Teve uma retrospectiva em 2001 no Festival do Rio, e pra mim foi
uma homenagem de grande importância também. Mas dez
anos se passaram, e isso não mudou muita coisa no meu cotidiano
pra fazer os filmes. É sempre uma dificuldade muito grande
de aprovar os filmes, mesmo depois de ganhar prêmios...
você tem que provar que o filme vai ser interessante. No
dia que eu fui fazer o pitching do OHQND era 28 de Novembro.
Quando eu terminei o Superoutro, também foi no
dia 28 de Novembro. O Eu me Lembro estreou também
no dia 28 de Novembro, em Brasília. E aí, no final
do pitching, quando eu já não tinha mais o que falar,
eu falei: "eu não sei pra que o filme serve, se ele
vai servir pro mercado, porque eu estou conectado a outras coisas.
Mas eu acredito muito no filme e estou completamente entregue
ao processo. Agora, se isso não basta, eu queria dizer
que o projeto tem um aliado muito importante que é o Espírito
Santo. Ele me soprou algumas coisas, e tem uma coincidência
que vocês deviam saber: hoje tá fazendo dois anos
que o Eu me Lembro ganhou aquela quantidade de prêmios
em Brasília. Isso me parece que é o Espírito
Santo querendo dar um recado pra vocês. Ou seja, se vocês
vão me reprovar, a reprovação não
é a mim... vocês vão se entender é
com o Espírito Santo!". (risos) Mas eu não
coloquei como ameaça. Eu tô contando aqui e parece
uma coisa hilária, mas lá foi uma coisa sincera.
Mas
voltando à sua pergunta, eu fico muito feliz de estar sendo
reconhecido em vida, porque muitos não são. O tamanho
desse reconhecimento é indeterminado pra mim. O que eu
sei, e que foi dito pra mim quando eu tive a inspiração
pro O Homem que Não Dormia, quando eu tinha 27
anos, foi dito pra mim que quando eu colocasse esse filme na tela
o meu tesouro viria pra minha mão. Eu tive muita pressa
em fazer esse filme, queria fazer de qualquer jeito. Esses 32
anos que se passaram foram muito importantes para que eu me tornasse
quem eu tinha que ser: o barão amaldiçoado. Eu escrevi
pra Jofre Soares fazer, sem saber que eu é que era o barão
amaldiçoado!
Quando a gente terminou o filme, eu fui muito
confiante pra uma exibição lá na Bahia, e
ela foi muito frustrante. Muita gente saiu do filme sem querer
falar, porque tava incomodada. Muita gente gostou também,
percebeu que tinha algo bacana ali. E teve gente que detonou o
filme, dizendo que era a pior coisa que viu na vida, que eu tinha
perdido completamente a mão: "Edgard Navarro está
acabado". Brasília era um teste mais importante, e
o filme ganhou um prêmio secundaríssimo e algumas
críticas elogiosas, outras menos e outras que detonaram.
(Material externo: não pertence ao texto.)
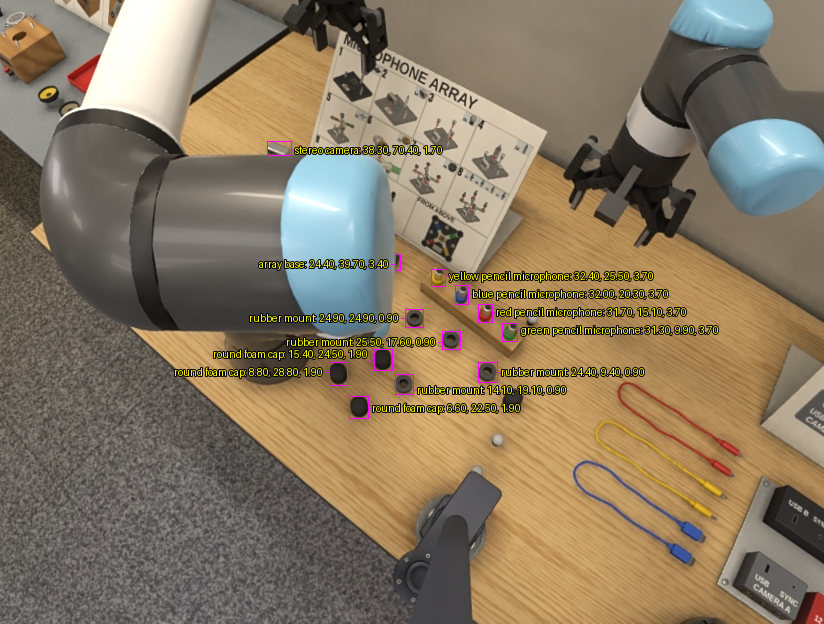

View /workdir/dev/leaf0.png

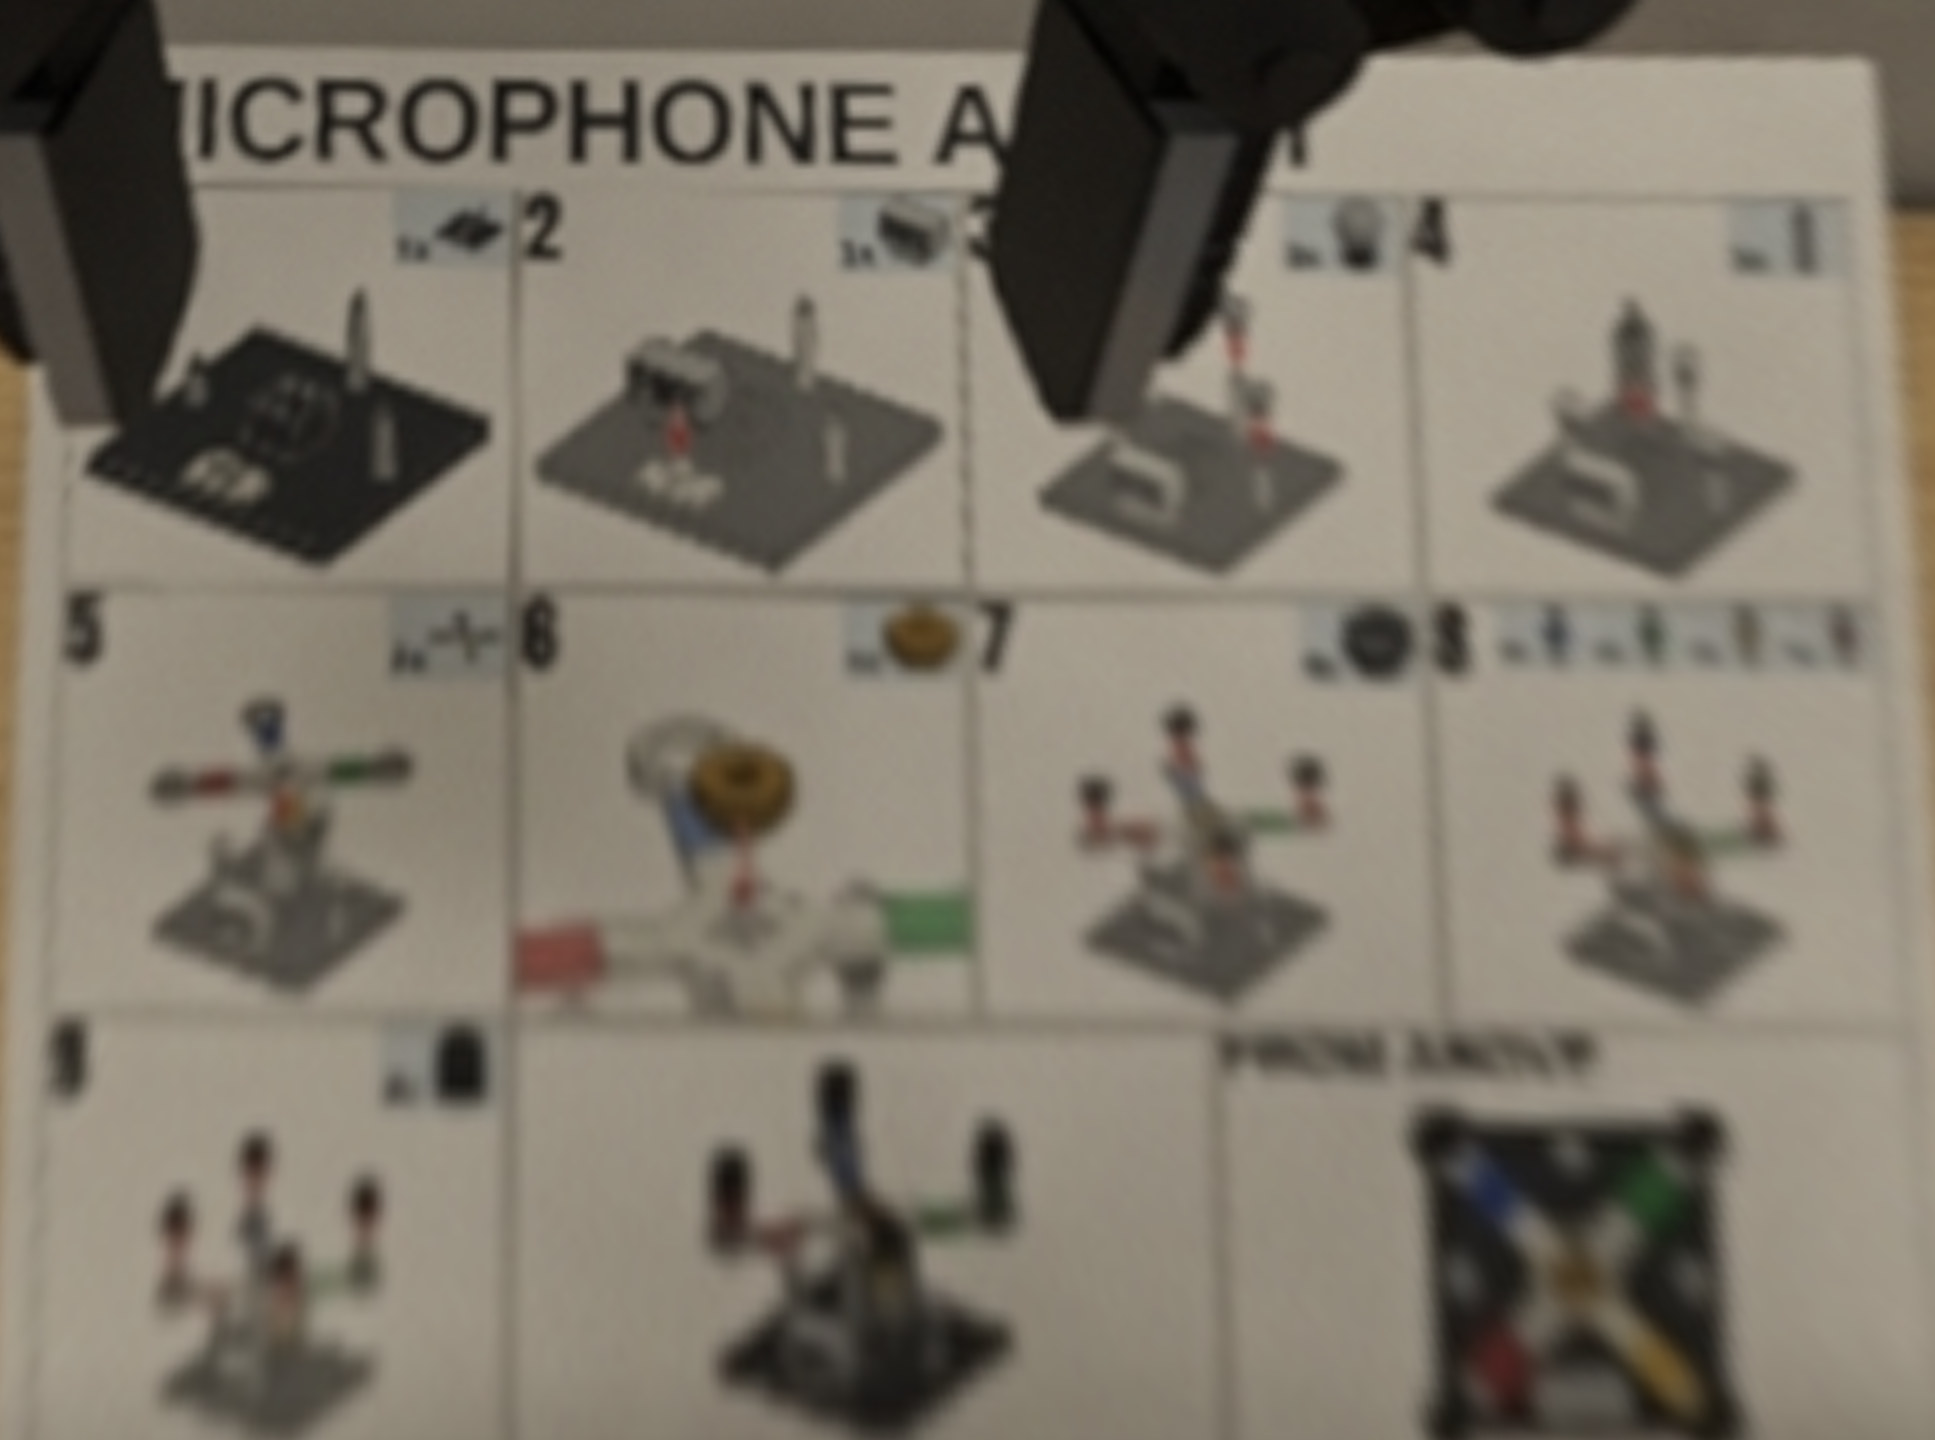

Mas eu fui adiante. Aí, antes de Tiradentes, ele vem pra
Semana dos Realizadores e foi uma primeira redenção.
Como a platéia entrou bem no filme! Ela ficou na sintonia
da farsa. Então esse tesouro que o filme tem pra me dar
na verdade vem bem aos poucos, e estou recebendo ele aos poucos.
DC - Edgard, eu queria puxar novamente a sua veia cinéfila e saber qual a sua relação com isso hoje, e se você vê outras figuras hoje que produzem um cinema que tenha relação com o seu.
Eu
acho que os primeiros amores da vida da gente são indeléveis,
s ão os que ficam para sempre. Alguns filmes ficaram num
panteão da eternidade desta arte, e eu certamente não
tenho mais essa propensão ao encantamento, que eu tinha
dos 16 aos 26 anos, mais ou menos. A impressão que eu tenho
é que nenhum filme vai mais fazer comigo o que Amarcord
(foto) fez, o que Teorema fez, ou Dersu Uzala,
ou O Fantasma da Liberdade... Herzog, Wim Wenders...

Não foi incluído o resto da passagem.